I believe there’s a finite, fixed amount of complexity in problems; that there is, categorically, no way to solve problems without that amount of complexity that is inherently part of the problem domain.

So, what you have here does not remove complexity from problems, it moves the complexity from one place to another.

So, when you have a simple task, and a straightforward framework, what you see is “it’s easy!”. …because when you use the complex framework you get a bunch of “solutions” to problems that don’t exist on your problem.

That’s why it appears overly complex.

…but for a complex problem, when all you have is a simple framework (like <For…>) you have to implement the complexity yourself, which makes you view the framework as feeble and under whelming.

So, you are just moving the complexity from one place to another; the question is, is the complexity of react really something most people need, or can a framework like solid solve the 90% of simple problems most developers have?

It’s hard to tell.

Most new frameworks excel at solving simple problems because it makes for cute demos.

Is solid any different?

That’s my question. How does it work at scale, for large complex projects? Is there a whole design system implemented in it? Who’s using it and for what?

The claim that it’s “not complex” doesn’t help.

All that means is there are probably a crap load of things it doesn’t include I’ll have to do myself.

There is no magic bullet that removes complexity from tasks.

React is a complex beast, and a nice clean framework to replace it would be welcome.

…but you have to approach this kind of discussion honestly.

Hello world examples are a dime a dozen.

I feel like if it were actually an order of magnitude less complex, it would be eminently obvious from a blog post about it? Maybe I'm just tired and don't "see it" for whatever reason, or maybe I need to find some better examples.

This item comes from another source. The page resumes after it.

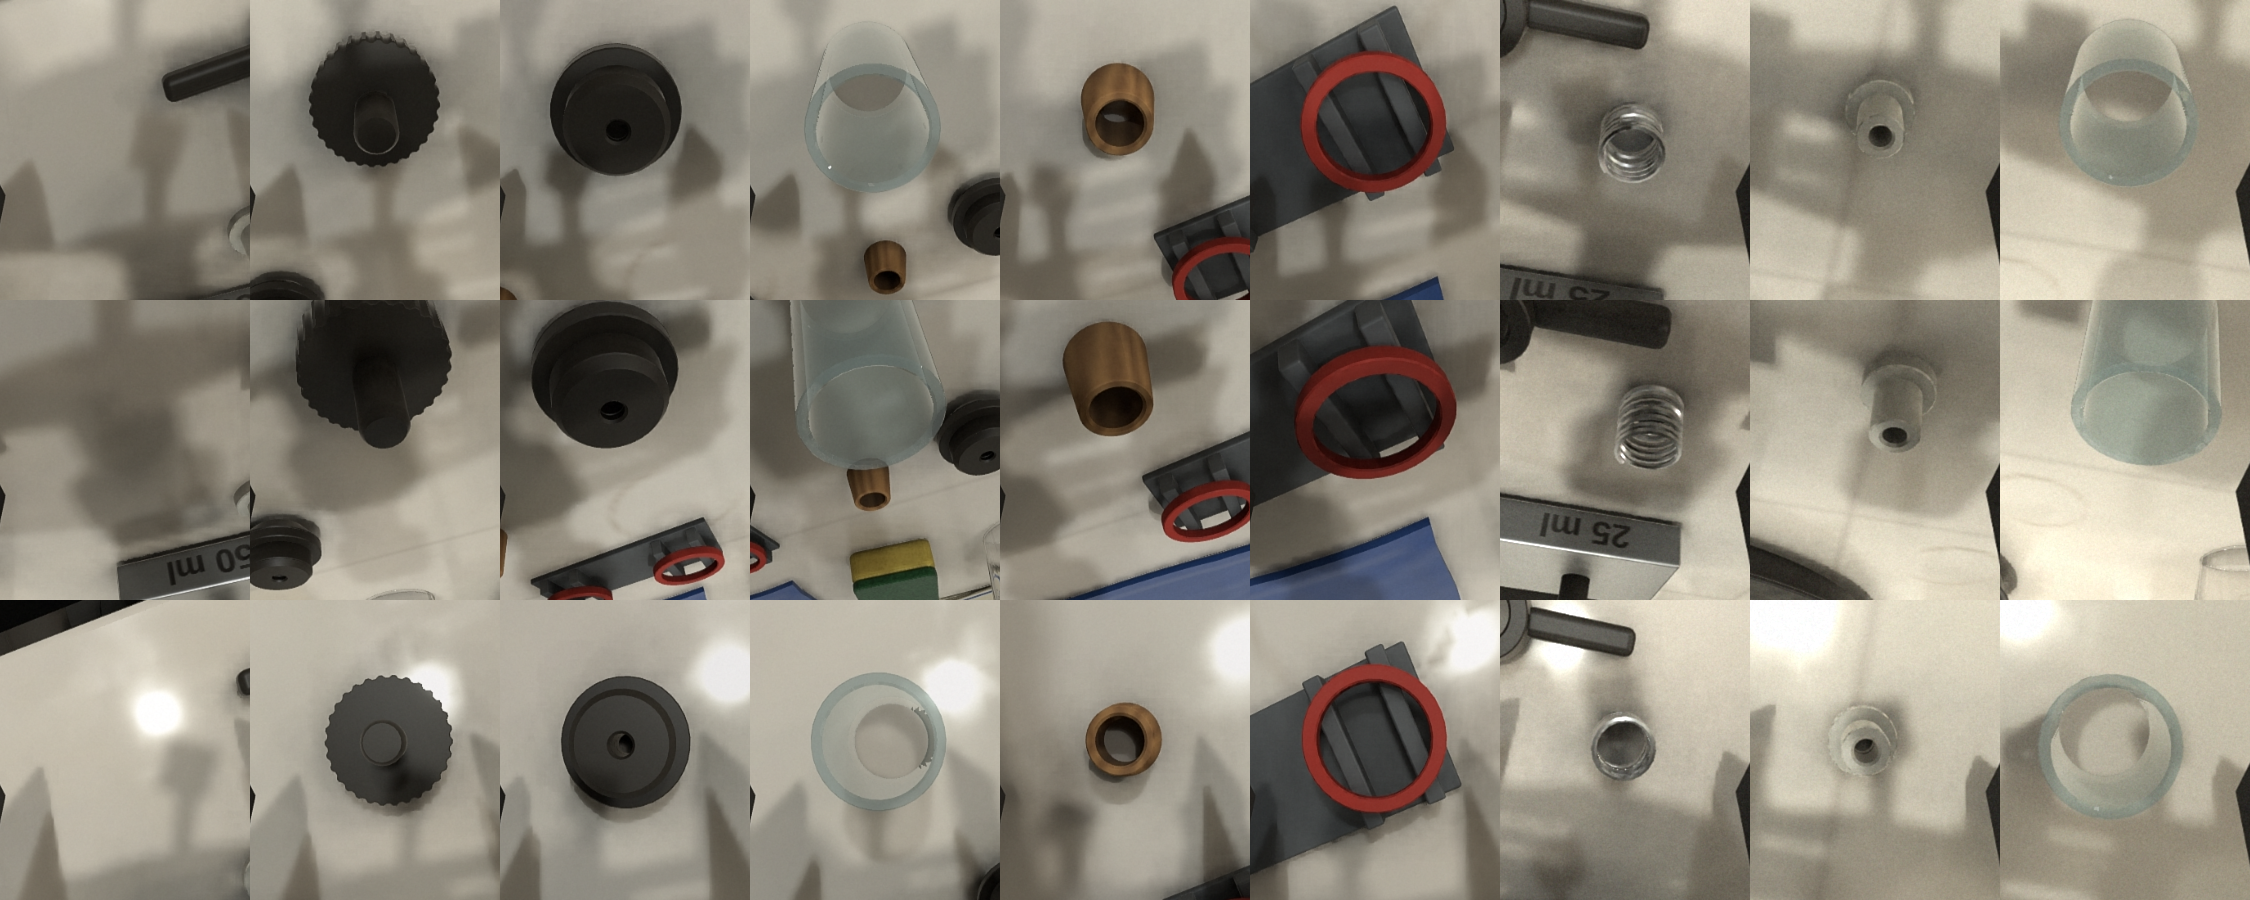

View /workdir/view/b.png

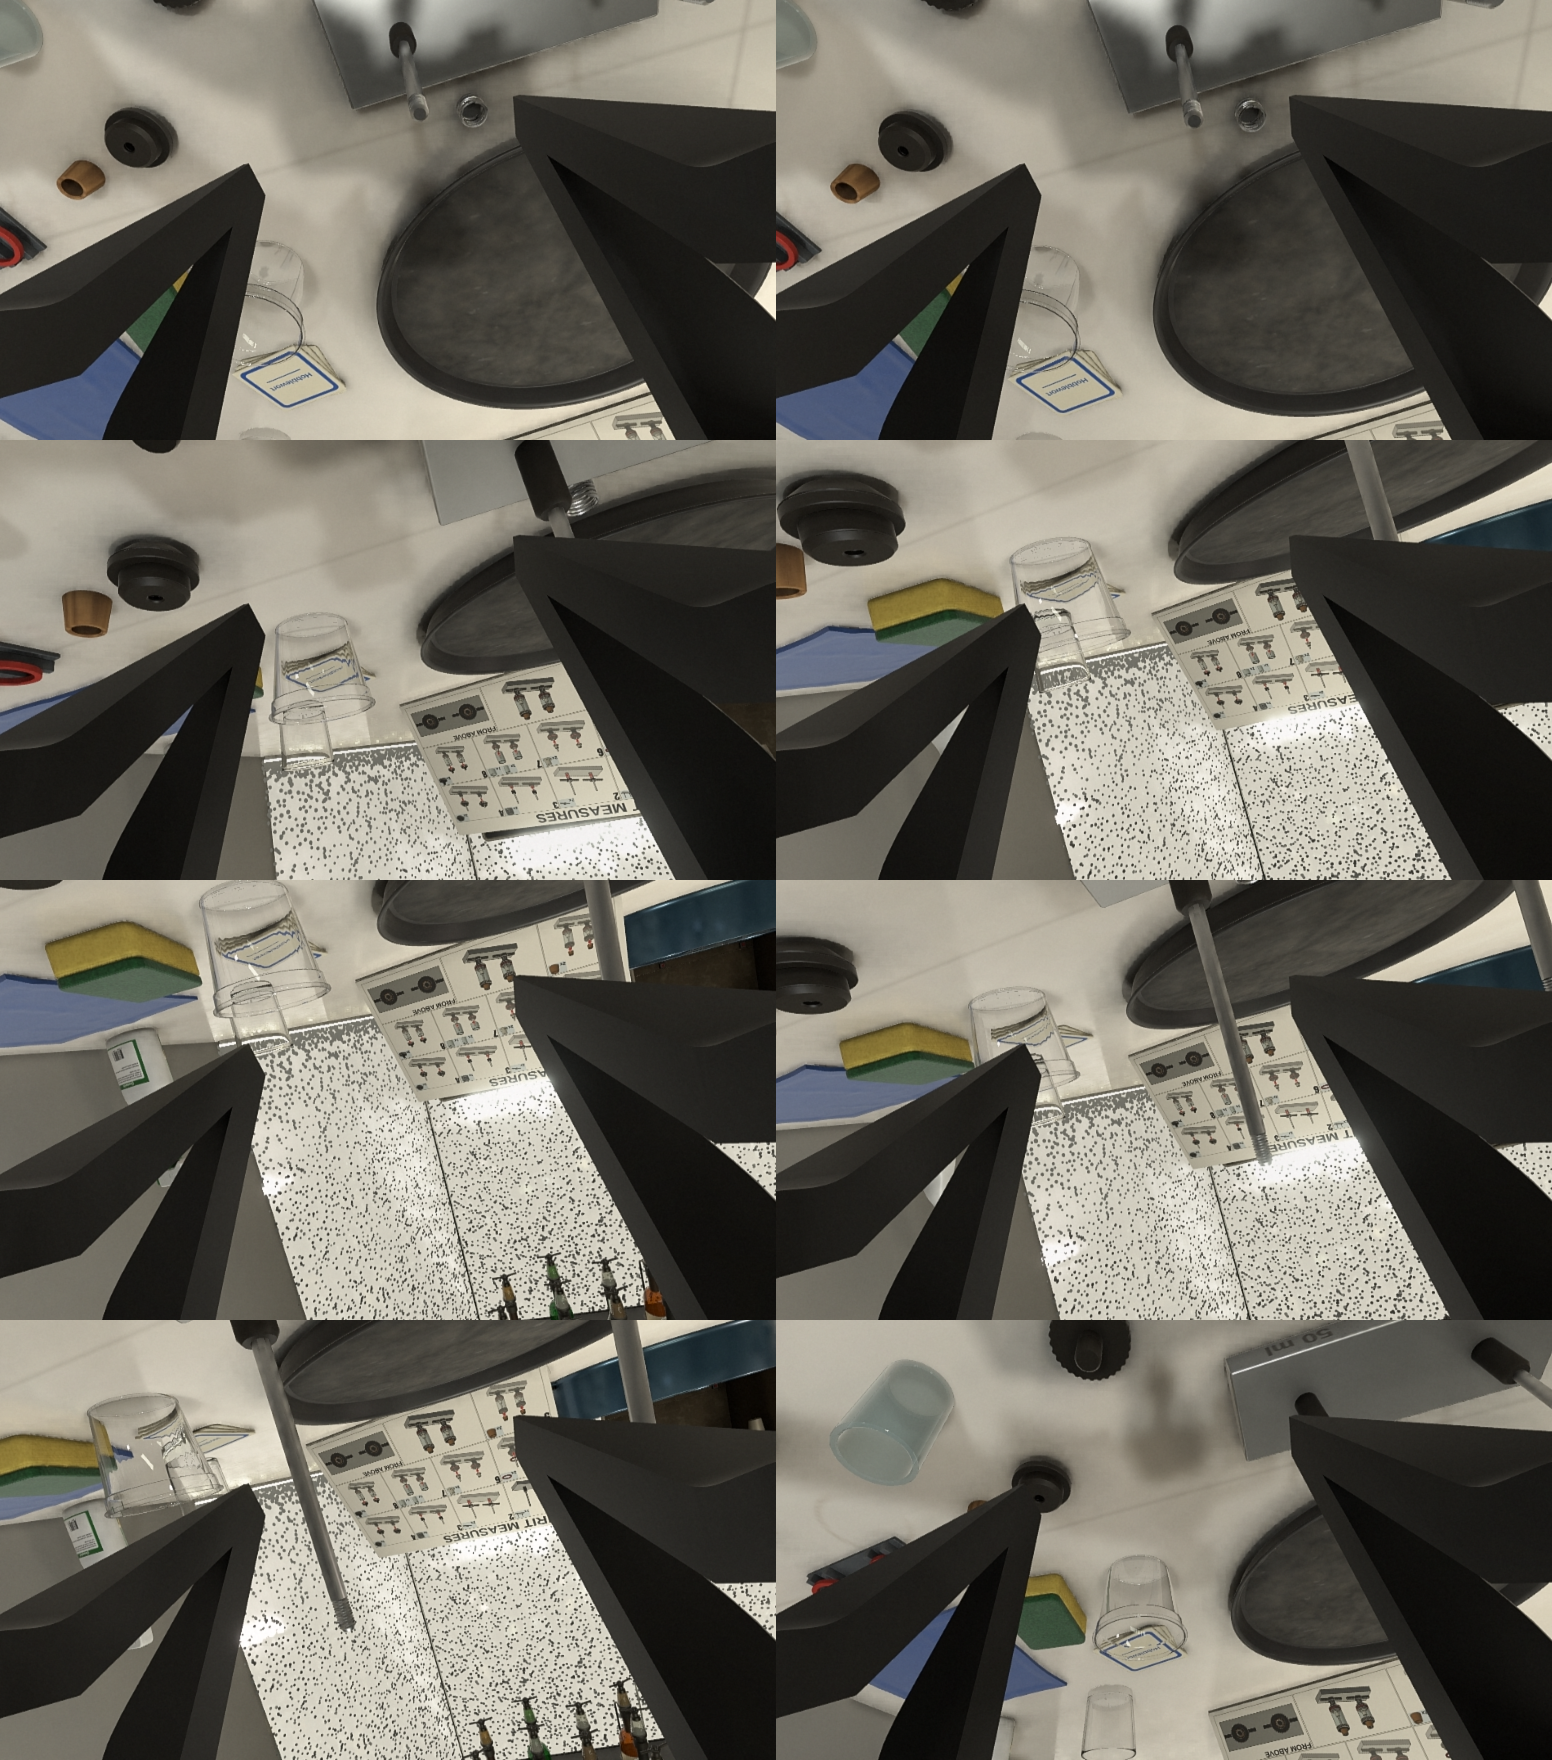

From the moment I saw a post about immer.js, I was sold because it seemed like an obviously better solution for the vast majority of cases where I would otherwise grab Immutable.js, a library that I wanted to like but inevitably struggled against.

This.. isn't quite as revelatory. I'm not saying it's not all that you claim it is, it's just that from a glance, I don't see how this somewhat different approach addresses the problems I run into often with React in a major way (beyond the claimed performance boost).

immer.js can have terrible performance for data structures starting already with 100 of elements. Using JS proxies is not cheap.

We have found that continuing to use immutable.js Map and List but using plain JS objects, not Records is sort-of a sweat spot. But one needs to enforce immutability with Flow/TypeScript read-only types and use the latest immutable.JS to make it work.

My library (see other comments) has components that are about half the amount of code as react or solid and in pure javascript. The javascript shows exactly was is happening, as opposed to the "simplicity" of react that shows a pretend version of what is going on, then 5 years later people discover that is a bit of a problem and now we are onto the next library (solid?).

I wonder if I could have your opinion on my library, and why half the code, native performance is actually more complicated in the long-run. I don't know the answer at the moment. Documentation isn't complete... it is just web components. eg hello world just becomes a function like const component = hello('Andrew'); document.body.append(component); in the example on github. Anyway, the todo shows a more typical real world example I guess.